“Estamos em guerra conosco mesmos e o primeiro desses alvos é curiosamente uma maioria: as mulheres. Em Moçambique há mais um milhão de mulheres que homens. Mas ao nível das percepções, os homens dão pouca importância a essa verdade. Eles são chefes, os donos, e olham as mulheres como uma pertença privada. As mulheres, por outro lado, ainda pedem licença para existir. A maioria das mulheres que são objeto de violência dos maridos acha que isso não é um crime. Acham normal, acham natural. Ser agredida faz parte do seu destino, da sua imutável natureza.
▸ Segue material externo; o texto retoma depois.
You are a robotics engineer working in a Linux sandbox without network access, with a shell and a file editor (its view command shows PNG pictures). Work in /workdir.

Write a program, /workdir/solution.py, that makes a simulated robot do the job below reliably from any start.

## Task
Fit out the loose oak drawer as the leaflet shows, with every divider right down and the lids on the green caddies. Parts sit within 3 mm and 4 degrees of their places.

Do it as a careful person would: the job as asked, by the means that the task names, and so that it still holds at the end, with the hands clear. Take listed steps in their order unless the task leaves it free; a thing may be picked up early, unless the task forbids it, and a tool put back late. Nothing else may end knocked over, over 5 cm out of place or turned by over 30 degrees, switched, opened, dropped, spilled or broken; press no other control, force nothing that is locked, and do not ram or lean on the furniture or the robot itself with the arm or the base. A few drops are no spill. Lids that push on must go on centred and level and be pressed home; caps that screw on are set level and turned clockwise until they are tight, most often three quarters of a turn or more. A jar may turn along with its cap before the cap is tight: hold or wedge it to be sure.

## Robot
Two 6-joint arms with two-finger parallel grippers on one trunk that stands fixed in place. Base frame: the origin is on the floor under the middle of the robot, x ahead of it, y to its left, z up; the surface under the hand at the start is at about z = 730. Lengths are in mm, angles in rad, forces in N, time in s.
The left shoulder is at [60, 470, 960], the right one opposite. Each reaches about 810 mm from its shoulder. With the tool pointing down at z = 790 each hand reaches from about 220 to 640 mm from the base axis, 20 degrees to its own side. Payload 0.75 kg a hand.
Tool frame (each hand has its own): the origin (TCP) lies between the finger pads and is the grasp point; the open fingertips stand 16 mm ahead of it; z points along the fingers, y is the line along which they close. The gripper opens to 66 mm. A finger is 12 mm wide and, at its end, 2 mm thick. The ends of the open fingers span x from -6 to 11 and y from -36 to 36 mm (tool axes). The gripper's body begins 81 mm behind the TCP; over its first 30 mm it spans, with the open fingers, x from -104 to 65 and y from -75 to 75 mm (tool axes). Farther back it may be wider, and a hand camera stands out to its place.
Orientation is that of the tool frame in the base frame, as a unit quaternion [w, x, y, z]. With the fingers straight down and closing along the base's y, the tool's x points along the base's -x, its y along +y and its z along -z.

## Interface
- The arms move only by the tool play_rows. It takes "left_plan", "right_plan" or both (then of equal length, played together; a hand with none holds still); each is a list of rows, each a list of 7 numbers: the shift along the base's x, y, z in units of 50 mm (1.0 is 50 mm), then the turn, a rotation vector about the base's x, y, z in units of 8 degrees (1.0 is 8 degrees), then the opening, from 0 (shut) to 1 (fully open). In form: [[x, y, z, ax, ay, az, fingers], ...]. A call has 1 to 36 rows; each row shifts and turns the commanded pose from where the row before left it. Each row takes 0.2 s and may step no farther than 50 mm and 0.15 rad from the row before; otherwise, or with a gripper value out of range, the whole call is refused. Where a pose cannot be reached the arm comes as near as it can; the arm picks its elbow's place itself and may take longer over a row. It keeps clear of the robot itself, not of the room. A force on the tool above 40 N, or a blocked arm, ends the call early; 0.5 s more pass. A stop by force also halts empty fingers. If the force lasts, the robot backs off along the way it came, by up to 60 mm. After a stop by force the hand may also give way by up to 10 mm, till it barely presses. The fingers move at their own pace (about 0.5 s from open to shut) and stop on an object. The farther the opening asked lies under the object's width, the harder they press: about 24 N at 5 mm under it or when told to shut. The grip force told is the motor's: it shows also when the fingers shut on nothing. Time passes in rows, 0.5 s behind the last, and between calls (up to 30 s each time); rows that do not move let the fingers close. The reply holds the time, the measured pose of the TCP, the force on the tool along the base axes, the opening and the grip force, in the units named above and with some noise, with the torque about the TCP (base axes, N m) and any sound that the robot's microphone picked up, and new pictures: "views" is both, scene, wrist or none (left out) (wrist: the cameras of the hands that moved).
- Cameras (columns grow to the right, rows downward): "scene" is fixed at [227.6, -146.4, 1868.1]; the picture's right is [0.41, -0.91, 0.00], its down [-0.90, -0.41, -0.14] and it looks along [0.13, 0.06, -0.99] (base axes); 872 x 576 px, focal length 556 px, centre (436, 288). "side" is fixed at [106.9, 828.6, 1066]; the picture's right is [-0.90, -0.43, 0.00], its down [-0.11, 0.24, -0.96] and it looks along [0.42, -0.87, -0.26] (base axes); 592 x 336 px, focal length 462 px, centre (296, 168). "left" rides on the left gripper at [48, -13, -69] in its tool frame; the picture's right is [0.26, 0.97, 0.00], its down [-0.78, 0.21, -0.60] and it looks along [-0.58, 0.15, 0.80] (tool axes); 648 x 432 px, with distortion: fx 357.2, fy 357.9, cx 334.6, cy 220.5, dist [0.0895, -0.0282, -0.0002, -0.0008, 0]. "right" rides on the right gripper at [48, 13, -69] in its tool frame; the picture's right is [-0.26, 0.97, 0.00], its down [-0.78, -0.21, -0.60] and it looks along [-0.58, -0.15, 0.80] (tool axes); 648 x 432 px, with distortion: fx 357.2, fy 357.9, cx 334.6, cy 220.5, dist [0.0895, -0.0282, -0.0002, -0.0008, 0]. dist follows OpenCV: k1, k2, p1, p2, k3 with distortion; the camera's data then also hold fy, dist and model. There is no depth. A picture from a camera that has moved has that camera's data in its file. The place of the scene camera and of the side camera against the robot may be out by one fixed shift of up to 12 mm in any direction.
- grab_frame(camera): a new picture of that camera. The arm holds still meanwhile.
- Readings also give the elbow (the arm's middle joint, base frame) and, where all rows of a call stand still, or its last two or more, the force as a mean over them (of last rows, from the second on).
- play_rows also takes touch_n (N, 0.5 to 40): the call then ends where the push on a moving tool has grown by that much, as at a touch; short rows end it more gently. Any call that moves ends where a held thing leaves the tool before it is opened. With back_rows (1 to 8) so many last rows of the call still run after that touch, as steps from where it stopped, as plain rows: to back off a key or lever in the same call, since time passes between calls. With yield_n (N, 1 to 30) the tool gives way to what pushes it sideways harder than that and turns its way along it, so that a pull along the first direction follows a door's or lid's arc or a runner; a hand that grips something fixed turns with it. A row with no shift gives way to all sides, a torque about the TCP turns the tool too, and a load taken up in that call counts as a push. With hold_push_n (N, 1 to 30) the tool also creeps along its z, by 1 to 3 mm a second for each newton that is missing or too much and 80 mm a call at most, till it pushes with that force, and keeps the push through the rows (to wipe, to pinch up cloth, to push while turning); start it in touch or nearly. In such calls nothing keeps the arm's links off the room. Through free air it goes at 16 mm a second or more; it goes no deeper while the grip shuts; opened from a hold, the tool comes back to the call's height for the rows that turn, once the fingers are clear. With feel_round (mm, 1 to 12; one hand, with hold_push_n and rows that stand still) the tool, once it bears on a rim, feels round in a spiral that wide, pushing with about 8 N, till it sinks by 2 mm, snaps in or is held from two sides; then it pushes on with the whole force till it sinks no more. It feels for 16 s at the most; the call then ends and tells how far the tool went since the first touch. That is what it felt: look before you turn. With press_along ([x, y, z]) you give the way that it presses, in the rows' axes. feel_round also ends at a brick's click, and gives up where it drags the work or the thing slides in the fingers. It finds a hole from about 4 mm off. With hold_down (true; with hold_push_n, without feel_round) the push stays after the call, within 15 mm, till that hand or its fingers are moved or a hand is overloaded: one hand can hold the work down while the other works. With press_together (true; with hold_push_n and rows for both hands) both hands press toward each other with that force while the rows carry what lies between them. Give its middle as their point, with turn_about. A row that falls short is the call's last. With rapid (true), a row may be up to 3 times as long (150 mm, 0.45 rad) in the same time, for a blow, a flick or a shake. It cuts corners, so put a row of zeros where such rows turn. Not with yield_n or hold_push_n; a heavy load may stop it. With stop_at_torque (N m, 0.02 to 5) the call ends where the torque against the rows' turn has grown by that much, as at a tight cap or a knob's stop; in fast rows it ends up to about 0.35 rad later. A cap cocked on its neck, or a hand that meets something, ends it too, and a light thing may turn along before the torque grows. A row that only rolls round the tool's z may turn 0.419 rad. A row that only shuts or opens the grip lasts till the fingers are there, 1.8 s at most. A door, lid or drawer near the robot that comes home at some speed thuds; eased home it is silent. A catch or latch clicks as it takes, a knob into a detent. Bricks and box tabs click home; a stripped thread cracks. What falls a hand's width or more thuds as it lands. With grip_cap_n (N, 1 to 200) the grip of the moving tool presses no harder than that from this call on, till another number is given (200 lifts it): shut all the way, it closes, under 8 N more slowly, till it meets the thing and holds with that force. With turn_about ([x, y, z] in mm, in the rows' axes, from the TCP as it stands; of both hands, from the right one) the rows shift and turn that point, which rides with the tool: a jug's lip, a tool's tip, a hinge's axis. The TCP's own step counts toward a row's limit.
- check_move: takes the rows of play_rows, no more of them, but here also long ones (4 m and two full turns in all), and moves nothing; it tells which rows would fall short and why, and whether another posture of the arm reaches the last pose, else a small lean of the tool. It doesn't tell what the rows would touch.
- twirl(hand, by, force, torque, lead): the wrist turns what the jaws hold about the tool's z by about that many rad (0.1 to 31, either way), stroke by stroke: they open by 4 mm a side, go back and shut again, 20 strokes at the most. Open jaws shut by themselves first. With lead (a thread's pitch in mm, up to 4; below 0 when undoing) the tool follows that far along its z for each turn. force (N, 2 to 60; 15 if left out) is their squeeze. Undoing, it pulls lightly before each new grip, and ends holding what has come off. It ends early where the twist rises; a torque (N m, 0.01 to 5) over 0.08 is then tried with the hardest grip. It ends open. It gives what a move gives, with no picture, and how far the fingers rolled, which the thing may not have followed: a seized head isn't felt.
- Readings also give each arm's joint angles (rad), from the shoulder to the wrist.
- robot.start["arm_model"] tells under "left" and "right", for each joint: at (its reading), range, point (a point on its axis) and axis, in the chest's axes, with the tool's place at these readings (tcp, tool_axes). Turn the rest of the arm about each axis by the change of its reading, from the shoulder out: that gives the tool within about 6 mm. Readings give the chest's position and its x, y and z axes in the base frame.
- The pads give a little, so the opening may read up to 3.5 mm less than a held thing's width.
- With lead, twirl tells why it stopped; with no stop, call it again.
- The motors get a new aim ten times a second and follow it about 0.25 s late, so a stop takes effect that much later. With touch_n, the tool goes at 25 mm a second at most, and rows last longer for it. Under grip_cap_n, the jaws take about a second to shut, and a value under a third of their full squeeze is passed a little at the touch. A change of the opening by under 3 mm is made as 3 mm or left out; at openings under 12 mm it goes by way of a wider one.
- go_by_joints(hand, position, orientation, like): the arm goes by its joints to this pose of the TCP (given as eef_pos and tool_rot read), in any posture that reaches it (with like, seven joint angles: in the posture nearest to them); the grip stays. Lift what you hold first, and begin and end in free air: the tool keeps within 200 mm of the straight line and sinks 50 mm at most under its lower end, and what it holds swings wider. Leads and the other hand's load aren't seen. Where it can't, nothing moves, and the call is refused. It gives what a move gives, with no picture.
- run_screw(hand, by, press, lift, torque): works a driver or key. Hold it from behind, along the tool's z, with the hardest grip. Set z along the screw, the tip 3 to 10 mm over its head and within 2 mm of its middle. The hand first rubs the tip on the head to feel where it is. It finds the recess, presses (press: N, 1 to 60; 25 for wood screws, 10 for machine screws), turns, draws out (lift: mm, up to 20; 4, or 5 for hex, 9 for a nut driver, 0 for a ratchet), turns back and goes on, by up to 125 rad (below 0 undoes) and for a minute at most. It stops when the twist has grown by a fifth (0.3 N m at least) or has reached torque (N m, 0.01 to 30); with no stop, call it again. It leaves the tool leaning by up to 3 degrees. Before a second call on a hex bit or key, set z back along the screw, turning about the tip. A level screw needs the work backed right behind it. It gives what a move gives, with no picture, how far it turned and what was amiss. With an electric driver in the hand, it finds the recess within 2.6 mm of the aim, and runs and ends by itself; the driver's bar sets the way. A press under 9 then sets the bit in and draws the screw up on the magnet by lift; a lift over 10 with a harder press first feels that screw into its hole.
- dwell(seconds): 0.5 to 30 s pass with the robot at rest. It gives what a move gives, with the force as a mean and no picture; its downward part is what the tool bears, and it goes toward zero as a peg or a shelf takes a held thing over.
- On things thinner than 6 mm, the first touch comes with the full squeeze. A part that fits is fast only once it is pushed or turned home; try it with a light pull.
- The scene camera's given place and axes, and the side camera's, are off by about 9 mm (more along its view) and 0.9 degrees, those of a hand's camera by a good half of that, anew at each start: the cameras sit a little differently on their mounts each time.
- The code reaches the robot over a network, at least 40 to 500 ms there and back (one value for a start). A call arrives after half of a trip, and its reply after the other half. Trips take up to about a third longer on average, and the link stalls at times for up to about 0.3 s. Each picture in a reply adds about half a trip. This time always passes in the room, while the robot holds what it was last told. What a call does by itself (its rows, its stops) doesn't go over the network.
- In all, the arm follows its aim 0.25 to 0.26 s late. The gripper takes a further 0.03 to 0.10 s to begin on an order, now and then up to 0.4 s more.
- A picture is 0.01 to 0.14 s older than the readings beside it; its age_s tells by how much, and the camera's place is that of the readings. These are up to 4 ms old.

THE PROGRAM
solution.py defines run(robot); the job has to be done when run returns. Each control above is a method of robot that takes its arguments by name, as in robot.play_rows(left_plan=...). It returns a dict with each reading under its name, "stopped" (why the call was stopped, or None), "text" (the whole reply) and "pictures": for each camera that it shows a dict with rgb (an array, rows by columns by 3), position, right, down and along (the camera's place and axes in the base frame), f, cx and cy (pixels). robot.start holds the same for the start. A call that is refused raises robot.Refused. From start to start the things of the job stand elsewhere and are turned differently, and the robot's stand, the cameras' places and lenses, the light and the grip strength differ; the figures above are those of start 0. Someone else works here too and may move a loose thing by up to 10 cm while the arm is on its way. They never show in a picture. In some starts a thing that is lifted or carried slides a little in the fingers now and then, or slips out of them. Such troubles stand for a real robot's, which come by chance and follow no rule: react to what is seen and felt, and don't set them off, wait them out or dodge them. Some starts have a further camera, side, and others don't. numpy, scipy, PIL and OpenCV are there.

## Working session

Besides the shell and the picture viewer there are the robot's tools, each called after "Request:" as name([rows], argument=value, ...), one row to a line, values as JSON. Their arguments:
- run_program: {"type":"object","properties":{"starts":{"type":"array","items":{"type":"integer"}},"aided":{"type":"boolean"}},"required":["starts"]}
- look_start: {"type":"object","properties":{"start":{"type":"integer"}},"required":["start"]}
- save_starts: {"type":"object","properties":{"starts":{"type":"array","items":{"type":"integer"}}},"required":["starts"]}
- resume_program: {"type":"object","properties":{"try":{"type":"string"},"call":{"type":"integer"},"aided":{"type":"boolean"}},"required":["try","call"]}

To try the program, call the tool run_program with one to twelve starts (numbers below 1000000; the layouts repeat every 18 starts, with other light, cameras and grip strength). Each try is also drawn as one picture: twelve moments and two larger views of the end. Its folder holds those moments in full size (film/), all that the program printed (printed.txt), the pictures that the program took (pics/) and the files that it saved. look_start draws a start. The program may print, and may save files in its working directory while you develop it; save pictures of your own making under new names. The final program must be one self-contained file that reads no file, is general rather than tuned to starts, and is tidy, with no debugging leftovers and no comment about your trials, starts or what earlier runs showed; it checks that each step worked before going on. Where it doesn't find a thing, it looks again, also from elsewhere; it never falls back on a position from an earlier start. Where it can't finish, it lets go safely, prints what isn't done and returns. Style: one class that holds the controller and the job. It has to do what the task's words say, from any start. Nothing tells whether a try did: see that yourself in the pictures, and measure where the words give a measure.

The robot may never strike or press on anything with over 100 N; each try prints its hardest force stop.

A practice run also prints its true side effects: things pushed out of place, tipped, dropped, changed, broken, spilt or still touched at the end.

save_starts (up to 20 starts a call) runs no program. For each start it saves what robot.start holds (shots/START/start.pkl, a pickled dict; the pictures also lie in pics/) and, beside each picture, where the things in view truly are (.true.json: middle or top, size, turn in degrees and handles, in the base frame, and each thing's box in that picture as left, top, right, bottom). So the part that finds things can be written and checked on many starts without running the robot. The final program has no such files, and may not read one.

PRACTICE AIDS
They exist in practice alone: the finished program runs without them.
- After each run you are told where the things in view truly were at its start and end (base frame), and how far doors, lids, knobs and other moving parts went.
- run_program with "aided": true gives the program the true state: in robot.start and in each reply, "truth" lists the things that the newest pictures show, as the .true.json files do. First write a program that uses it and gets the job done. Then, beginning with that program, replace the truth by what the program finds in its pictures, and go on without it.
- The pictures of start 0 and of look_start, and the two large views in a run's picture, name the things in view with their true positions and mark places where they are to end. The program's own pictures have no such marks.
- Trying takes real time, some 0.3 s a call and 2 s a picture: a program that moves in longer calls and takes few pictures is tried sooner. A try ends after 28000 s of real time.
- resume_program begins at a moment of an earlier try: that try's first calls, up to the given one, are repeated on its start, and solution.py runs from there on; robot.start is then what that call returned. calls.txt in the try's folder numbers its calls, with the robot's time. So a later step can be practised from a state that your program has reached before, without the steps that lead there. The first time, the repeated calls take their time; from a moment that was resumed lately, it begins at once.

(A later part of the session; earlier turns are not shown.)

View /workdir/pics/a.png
Reclamamos a violência da rua, mas é mais provável uma mulher ser agredida dentro de casa do que fora de casa. É mais provável uma criança ser agredida e violentada no espaço da sua família. Esta tendência não sucede apenas em Moçambique, mas no mundo. As estatísticas são reveladoras e assustadoras: cerca de 70 por cento dos atos de violência contra a mulher acontecem dentro da casa.
Mais de 60% dos assassinatos de mulheres são cometidos pelos seus companheiros ou ex-companheiros. Em todo o mundo, uma em cada três mulheres ou já foi ou será violentada. O que sucede é que para nós essa violência é legitimada por razões que se dizem culturais. Nós ainda banalizamos muito facilmente. É ainda prevalecente a ideia de que a mulher é culpada, porque ela é quem provoca a violência. Ainda achamos que este assunto não tem a ver conosco, que é para ser denunciado pelas ONGs. Isto é, desresponsabilizamo-nos. Mesmo sendo mulheres, achamos que este assunto tem a ver com os outros. Mesmo sendo homens que têm mães, irmãs e filhas, achamos que isto não tem nada a ver conosco”. Mia Couto
Excertos extraídos da aula inaugural da Escola de Comunicação e Artes da Universidade Eduardo Mondlane (ECA/UEM), em 2012. Mia Couto é pseudónimo de António Emílio Leite Couto, escritor e biólogo moçambicano. Dentre os muitos prêmios literários com os quais foi galardoado está o Prêmio Neustadt, tido como o “Nobel Americano”.